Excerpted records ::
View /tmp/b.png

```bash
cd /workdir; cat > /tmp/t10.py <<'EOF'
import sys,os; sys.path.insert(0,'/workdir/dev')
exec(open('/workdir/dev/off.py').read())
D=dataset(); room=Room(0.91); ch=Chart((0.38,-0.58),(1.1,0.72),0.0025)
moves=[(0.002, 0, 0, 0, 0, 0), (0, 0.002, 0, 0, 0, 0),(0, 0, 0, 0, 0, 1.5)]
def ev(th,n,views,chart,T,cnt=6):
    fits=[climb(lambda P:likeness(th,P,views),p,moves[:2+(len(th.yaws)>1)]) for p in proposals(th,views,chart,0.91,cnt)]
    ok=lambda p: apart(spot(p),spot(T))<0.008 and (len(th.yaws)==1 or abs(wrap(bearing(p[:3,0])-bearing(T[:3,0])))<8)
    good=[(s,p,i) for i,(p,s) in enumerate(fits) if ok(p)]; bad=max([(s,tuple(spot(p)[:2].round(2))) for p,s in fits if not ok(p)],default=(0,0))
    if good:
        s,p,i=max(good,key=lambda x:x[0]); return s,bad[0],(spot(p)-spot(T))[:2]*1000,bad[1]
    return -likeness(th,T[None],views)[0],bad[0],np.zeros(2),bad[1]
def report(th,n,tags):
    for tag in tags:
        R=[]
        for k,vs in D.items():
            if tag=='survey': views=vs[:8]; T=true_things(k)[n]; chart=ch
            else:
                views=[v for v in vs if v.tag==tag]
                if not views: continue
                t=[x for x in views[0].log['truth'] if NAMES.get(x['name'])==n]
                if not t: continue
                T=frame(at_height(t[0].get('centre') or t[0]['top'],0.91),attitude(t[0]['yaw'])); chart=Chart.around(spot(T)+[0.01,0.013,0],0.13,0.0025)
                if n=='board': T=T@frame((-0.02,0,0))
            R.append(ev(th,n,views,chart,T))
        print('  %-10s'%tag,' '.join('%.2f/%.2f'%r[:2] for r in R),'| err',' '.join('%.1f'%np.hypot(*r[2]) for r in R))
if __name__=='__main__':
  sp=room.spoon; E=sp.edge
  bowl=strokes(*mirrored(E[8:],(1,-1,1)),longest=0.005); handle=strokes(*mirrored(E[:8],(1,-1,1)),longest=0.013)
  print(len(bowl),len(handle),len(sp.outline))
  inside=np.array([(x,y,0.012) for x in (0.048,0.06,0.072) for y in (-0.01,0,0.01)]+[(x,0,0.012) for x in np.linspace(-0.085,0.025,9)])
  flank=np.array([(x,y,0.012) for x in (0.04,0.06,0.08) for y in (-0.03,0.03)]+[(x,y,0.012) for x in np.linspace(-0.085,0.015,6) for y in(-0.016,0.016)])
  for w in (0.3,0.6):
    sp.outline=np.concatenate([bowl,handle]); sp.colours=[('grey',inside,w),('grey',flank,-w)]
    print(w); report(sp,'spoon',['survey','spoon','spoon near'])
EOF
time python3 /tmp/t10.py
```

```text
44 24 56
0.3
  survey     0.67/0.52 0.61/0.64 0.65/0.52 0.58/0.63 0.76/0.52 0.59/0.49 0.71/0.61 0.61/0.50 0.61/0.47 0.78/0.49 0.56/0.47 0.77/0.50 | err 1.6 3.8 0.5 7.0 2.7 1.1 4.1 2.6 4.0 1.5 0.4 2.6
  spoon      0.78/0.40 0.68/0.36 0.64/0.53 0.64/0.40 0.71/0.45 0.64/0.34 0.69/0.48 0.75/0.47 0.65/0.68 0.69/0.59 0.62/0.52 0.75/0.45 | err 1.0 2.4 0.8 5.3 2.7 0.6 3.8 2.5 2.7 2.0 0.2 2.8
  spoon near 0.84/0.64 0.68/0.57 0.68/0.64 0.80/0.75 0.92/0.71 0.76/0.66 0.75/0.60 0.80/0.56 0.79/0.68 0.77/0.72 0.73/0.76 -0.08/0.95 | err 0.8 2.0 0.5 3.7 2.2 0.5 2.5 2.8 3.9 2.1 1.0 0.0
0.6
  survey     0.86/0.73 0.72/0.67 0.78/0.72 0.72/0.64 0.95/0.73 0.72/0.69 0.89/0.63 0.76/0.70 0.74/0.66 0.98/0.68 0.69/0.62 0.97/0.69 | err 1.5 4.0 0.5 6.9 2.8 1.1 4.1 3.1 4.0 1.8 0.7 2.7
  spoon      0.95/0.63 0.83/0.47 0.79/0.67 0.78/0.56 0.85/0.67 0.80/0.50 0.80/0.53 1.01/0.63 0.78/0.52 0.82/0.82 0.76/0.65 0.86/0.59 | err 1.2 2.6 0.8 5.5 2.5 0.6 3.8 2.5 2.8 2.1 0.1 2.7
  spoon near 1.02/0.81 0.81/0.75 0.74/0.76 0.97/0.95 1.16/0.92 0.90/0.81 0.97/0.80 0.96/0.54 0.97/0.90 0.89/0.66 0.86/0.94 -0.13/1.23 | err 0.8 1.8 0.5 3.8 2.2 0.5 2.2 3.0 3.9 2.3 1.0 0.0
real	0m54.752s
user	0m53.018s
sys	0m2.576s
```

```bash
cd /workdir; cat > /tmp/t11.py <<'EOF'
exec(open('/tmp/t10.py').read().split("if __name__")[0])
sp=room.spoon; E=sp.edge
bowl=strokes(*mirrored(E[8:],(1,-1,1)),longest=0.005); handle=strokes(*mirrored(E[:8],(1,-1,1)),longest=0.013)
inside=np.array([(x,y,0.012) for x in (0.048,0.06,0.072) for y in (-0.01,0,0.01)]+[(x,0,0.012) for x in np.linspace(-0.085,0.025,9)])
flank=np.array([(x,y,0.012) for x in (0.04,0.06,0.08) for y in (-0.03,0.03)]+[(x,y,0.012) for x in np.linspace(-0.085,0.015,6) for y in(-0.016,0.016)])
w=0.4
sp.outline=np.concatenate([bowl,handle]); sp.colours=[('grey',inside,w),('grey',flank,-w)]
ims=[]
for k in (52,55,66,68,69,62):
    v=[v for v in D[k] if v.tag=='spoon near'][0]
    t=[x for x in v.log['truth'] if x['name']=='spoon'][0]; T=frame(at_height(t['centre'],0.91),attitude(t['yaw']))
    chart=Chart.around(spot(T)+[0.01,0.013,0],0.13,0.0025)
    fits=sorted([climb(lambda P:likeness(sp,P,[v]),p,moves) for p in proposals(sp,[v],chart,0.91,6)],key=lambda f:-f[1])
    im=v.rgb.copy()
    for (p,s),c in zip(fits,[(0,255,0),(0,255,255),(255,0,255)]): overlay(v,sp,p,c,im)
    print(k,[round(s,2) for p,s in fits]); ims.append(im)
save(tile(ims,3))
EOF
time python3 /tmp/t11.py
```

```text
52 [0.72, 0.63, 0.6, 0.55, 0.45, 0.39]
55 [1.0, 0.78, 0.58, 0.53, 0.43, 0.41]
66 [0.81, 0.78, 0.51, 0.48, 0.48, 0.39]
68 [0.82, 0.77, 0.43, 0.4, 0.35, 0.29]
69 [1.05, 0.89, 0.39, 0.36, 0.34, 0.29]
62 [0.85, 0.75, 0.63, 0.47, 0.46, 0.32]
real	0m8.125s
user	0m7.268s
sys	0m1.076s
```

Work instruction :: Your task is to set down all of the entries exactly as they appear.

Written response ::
View /tmp/b.png

```bash
cd /workdir; cat > /tmp/t10.py <<'EOF'
import sys,os; sys.path.insert(0,'/workdir/dev')
exec(open('/workdir/dev/off.py').read())
D=dataset(); room=Room(0.91); ch=Chart((0.38,-0.58),(1.1,0.72),0.0025)
moves=[(0.002, 0, 0, 0, 0, 0), (0, 0.002, 0, 0, 0, 0),(0, 0, 0, 0, 0, 1.5)]
def ev(th,n,views,chart,T,cnt=6):
    fits=[climb(lambda P:likeness(th,P,views),p,moves[:2+(len(th.yaws)>1)]) for p in proposals(th,views,chart,0.91,cnt)]
    ok=lambda p: apart(spot(p),spot(T))<0.008 and (len(th.yaws)==1 or abs(wrap(bearing(p[:3,0])-bearing(T[:3,0])))<8)
    good=[(s,p,i) for i,(p,s) in enumerate(fits) if ok(p)]; bad=max([(s,tuple(spot(p)[:2].round(2))) for p,s in fits if not ok(p)],default=(0,0))
    if good:
        s,p,i=max(good,key=lambda x:x[0]); return s,bad[0],(spot(p)-spot(T))[:2]*1000,bad[1]
    return -likeness(th,T[None],views)[0],bad[0],np.zeros(2),bad[1]
def report(th,n,tags):
    for tag in tags:
        R=[]
        for k,vs in D.items():
            if tag=='survey': views=vs[:8]; T=true_things(k)[n]; chart=ch
            else:
                views=[v for v in vs if v.tag==tag]
                if not views: continue
                t=[x for x in views[0].log['truth'] if NAMES.get(x['name'])==n]
                if not t: continue
                T=frame(at_height(t[0].get('centre') or t[0]['top'],0.91),attitude(t[0]['yaw'])); chart=Chart.around(spot(T)+[0.01,0.013,0],0.13,0.0025)
                if n=='board': T=T@frame((-0.02,0,0))
            R.append(ev(th,n,views,chart,T))
        print('  %-10s'%tag,' '.join('%.2f/%.2f'%r[:2] for r in R),'| err',' '.join('%.1f'%np.hypot(*r[2]) for r in R))
if __name__=='__main__':
  sp=room.spoon; E=sp.edge
  bowl=strokes(*mirrored(E[8:],(1,-1,1)),longest=0.005); handle=strokes(*mirrored(E[:8],(1,-1,1)),longest=0.013)
  print(len(bowl),len(handle),len(sp.outline))
  inside=np.array([(x,y,0.012) for x in (0.048,0.06,0.072) for y in (-0.01,0,0.01)]+[(x,0,0.012) for x in np.linspace(-0.085,0.025,9)])
  flank=np.array([(x,y,0.012) for x in (0.04,0.06,0.08) for y in (-0.03,0.03)]+[(x,y,0.012) for x in np.linspace(-0.085,0.015,6) for y in(-0.016,0.016)])
  for w in (0.3,0.6):
    sp.outline=np.concatenate([bowl,handle]); sp.colours=[('grey',inside,w),('grey',flank,-w)]
    print(w); report(sp,'spoon',['survey','spoon','spoon near'])
EOF
time python3 /tmp/t10.py
```

```text
44 24 56
0.3
  survey     0.67/0.52 0.61/0.64 0.65/0.52 0.58/0.63 0.76/0.52 0.59/0.49 0.71/0.61 0.61/0.50 0.61/0.47 0.78/0.49 0.56/0.47 0.77/0.50 | err 1.6 3.8 0.5 7.0 2.7 1.1 4.1 2.6 4.0 1.5 0.4 2.6
  spoon      0.78/0.40 0.68/0.36 0.64/0.53 0.64/0.40 0.71/0.45 0.64/0.34 0.69/0.48 0.75/0.47 0.65/0.68 0.69/0.59 0.62/0.52 0.75/0.45 | err 1.0 2.4 0.8 5.3 2.7 0.6 3.8 2.5 2.7 2.0 0.2 2.8
  spoon near 0.84/0.64 0.68/0.57 0.68/0.64 0.80/0.75 0.92/0.71 0.76/0.66 0.75/0.60 0.80/0.56 0.79/0.68 0.77/0.72 0.73/0.76 -0.08/0.95 | err 0.8 2.0 0.5 3.7 2.2 0.5 2.5 2.8 3.9 2.1 1.0 0.0
0.6
  survey     0.86/0.73 0.72/0.67 0.78/0.72 0.72/0.64 0.95/0.73 0.72/0.69 0.89/0.63 0.76/0.70 0.74/0.66 0.98/0.68 0.69/0.62 0.97/0.69 | err 1.5 4.0 0.5 6.9 2.8 1.1 4.1 3.1 4.0 1.8 0.7 2.7
  spoon      0.95/0.63 0.83/0.47 0.79/0.67 0.78/0.56 0.85/0.67 0.80/0.50 0.80/0.53 1.01/0.63 0.78/0.52 0.82/0.82 0.76/0.65 0.86/0.59 | err 1.2 2.6 0.8 5.5 2.5 0.6 3.8 2.5 2.8 2.1 0.1 2.7
  spoon near 1.02/0.81 0.81/0.75 0.74/0.76 0.97/0.95 1.16/0.92 0.90/0.81 0.97/0.80 0.96/0.54 0.97/0.90 0.89/0.66 0.86/0.94 -0.13/1.23 | err 0.8 1.8 0.5 3.8 2.2 0.5 2.2 3.0 3.9 2.3 1.0 0.0
real	0m54.752s
user	0m53.018s
sys	0m2.576s
```

```bash
cd /workdir; cat > /tmp/t11.py <<'EOF'
exec(open('/tmp/t10.py').read().split("if __name__")[0])
sp=room.spoon; E=sp.edge
bowl=strokes(*mirrored(E[8:],(1,-1,1)),longest=0.005); handle=strokes(*mirrored(E[:8],(1,-1,1)),longest=0.013)
inside=np.array([(x,y,0.012) for x in (0.048,0.06,0.072) for y in (-0.01,0,0.01)]+[(x,0,0.012) for x in np.linspace(-0.085,0.025,9)])
flank=np.array([(x,y,0.012) for x in (0.04,0.06,0.08) for y in (-0.03,0.03)]+[(x,y,0.012) for x in np.linspace(-0.085,0.015,6) for y in(-0.016,0.016)])
w=0.4
sp.outline=np.concatenate([bowl,handle]); sp.colours=[('grey',inside,w),('grey',flank,-w)]
ims=[]
for k in (52,55,66,68,69,62):
    v=[v for v in D[k] if v.tag=='spoon near'][0]
    t=[x for x in v.log['truth'] if x['name']=='spoon'][0]; T=frame(at_height(t['centre'],0.91),attitude(t['yaw']))
    chart=Chart.around(spot(T)+[0.01,0.013,0],0.13,0.0025)
    fits=sorted([climb(lambda P:likeness(sp,P,[v]),p,moves) for p in proposals(sp,[v],chart,0.91,6)],key=lambda f:-f[1])
    im=v.rgb.copy()
    for (p,s),c in zip(fits,[(0,255,0),(0,255,255),(255,0,255)]): overlay(v,sp,p,c,im)
    print(k,[round(s,2) for p,s in fits]); ims.append(im)
save(tile(ims,3))
EOF
time python3 /tmp/t11.py
```

```text
52 [0.72, 0.63, 0.6, 0.55, 0.45, 0.39]
55 [1.0, 0.78, 0.58, 0.53, 0.43, 0.41]
66 [0.81, 0.78, 0.51, 0.48, 0.48, 0.39]
68 [0.82, 0.77, 0.43, 0.4, 0.35, 0.29]
69 [1.05, 0.89, 0.39, 0.36, 0.34, 0.29]
62 [0.85, 0.75, 0.63, 0.47, 0.46, 0.32]
real	0m8.125s
user	0m7.268s
sys	0m1.076s
```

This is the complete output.